Oleh: Mustafa
Mahasiswa Pascasarjana Universitas Nasional Jakarta
Rekam jejak orde baru sejak berkuasa selama 32 tahun lamanya, gaya rezim otoriter nya pun tumbang oleh gerakan mahasiswa, dengan puncak capain adalah reformasi total pada sistem pemerintahan Negara. Peristiwa itu pun akhirnya menjadi bukti sejarah, selalu terkenang bahkan tidak akan pernah sirna dalam ingatan masa ke masa, bila menoleh betapa kejamnya rezim otoriter pada masa silam itu.
Seakan, Rezim itu ingin kembali dibangun atau di gaungkan dimasa periode ke dua pemerintahan presiden Jokowi – Maaruf Amin. Hal ini terlihat, beberapa waktu lalu, atas munculnya RUU Omnibus Law Cipta Kerja, yang mana dapat menghianati dari pada cita-cita Reformasi dalam artian tatanan hidup bangsa yang menganut sistem demokrasi.
Beberapa minggu lalu, Presiden Jokowi, sempat menyebutkan “Mohon ini di dukung, jangan lama-lama, jangan di sulit-sulitin, karena ini sekali lagi untuk cipta lapangan kerja”, Terang Presiden, di kutip dari laman Setkab, Selasa (18/2/2020 ).
Omnibus Law adalah merupakan metode atau konsep pembuatan regulasi yang menggabungkan beberapa aturan yang subtansi, menjadi satu peraturan dalam satu payung hukum.
Sesuai Draft Rancangan Undang-Undang Omnibus Law Cipta Kerja oleh pihak Pemerintah kepada Pimpinan DPR RI tertanggal 12 Februari 2020, menuai banyak kritikan dan kecaman dari berbagai pihak.

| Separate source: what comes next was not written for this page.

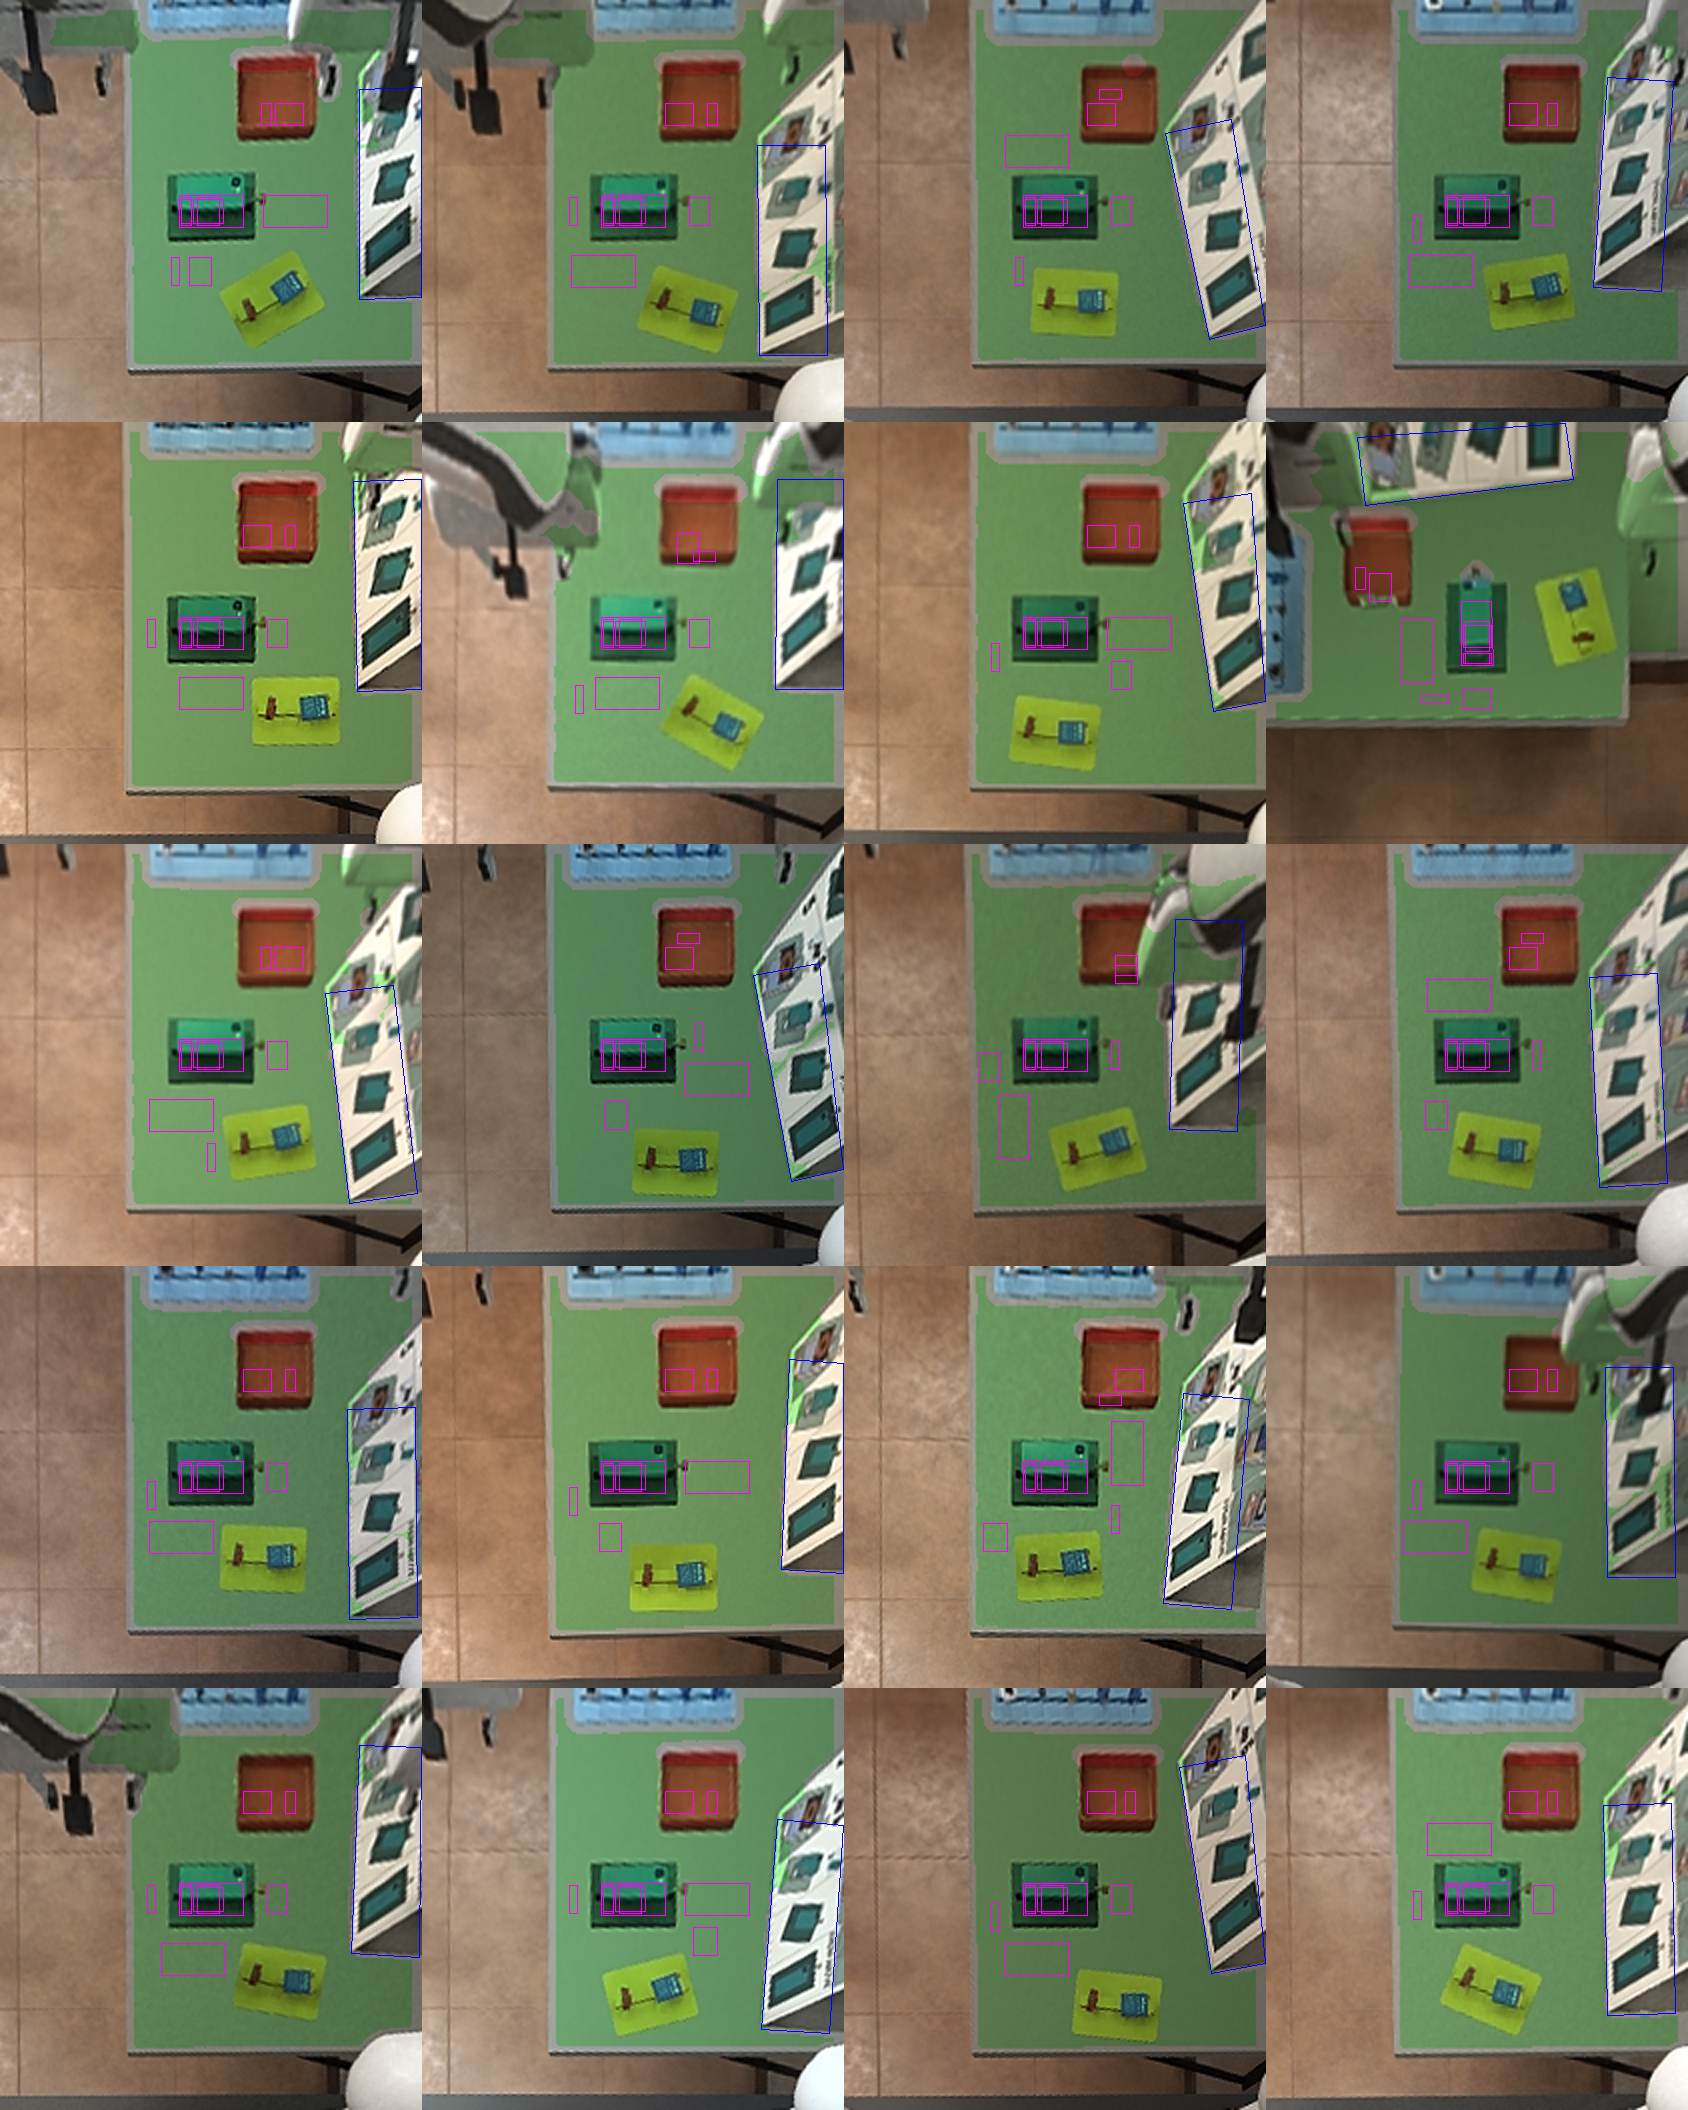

Diantaranya, dari kalangan Organisasi Kepemudaan (OKP), dominasi kritikan Mahasiswa itu, karena banyaknya pasal-pasal bermasalah, dan dianggap berpotensi merusak tatanan hukum berbangsa dan ber-Negera di Bumi Pertiwi (Indonesia, red)
Berangkat dari itu, maka respon untuk pertumbuhan perekonomian Indonesia yang stagnan membuat Pemerintah ingin menggenjot Investasi dengan membuat Undang-Undang sapu jagat yang mempermudah investasi asing masuk ke Indonesia.
Gejolak penolakan mucul dimana-mana, lantaran keinginan Pemerintah Pusat, dinilai ingin mengorbankan banyak aspek lapisan masyarakat hanya untuk kepentingan para pengusaha asing yang berinvetasi di Indonesia.
Ironisnya, ini terkesan tersembunyi sebab tidak melibatkan para stakeholder dan hanya sedikit saja yang tahu. Bahkan tidak transparannya proses pembuatan RUU Cipta Kerja ini (Omnibus Law), setelah Pemerintah pusat menyampaikan bahwa ada sebanyak 82 Undang-Undang yang berdampak penyederhanaan Perizinan Tanah, Persyaratan Investasi, Ketenagakerjaan, Kemudahan dan Perlindungan Investasi Lokal. Semua ini, maka pihak asing akan jauh lebih mudah masuk di Indonsia. Diantaranya, seperti kemudahan dalam membuka usaha, dukungan riset dan inovasi, administrasi pemerintahan, pengenaan sanksi, pengendalian lahan, kemudahan proyek pemerintah pusat dalam kawasan ekonomi khusus.
Selain itu, Presiden Asosiasi Pekerja RI, Mira Sumirat, ketika mengisi materi Dialog Publik Kesatuan Aksi Mahasiswa Muslim Indonesia ( KAMMI ) Pusat beberapa hari yang lalu, menyampaikan, bahwa KAMMI adalah amanat penderitaan rakyat untuk itu harus terus mengawal Reformasi karena rezim ini seperti Penjajah yang telah memperkerjakan pekerja dengan kerja paksa, tanpa menyerap norma-norma di dalam pembukaan Dasar dan UUD NKRI Tahun 1945. Dikutip dari Dialog Publik “KAMMI PUSAT” Omnibus Law Menuju Otoritarisme Baru, pada Selasa (25/2/2020).
Untuk itu, betapa pentingnya pengawasan RUU Omnibus Law Cipta Kerja ini, karena ini adalah bentuk penghiataan kepada jalannya tatan sistem demokrasi yang ada di Indonesia terlebih lagi pada semangat cita-cita kemerdakaan dalam mensejahterakan masyarakat Indonesia.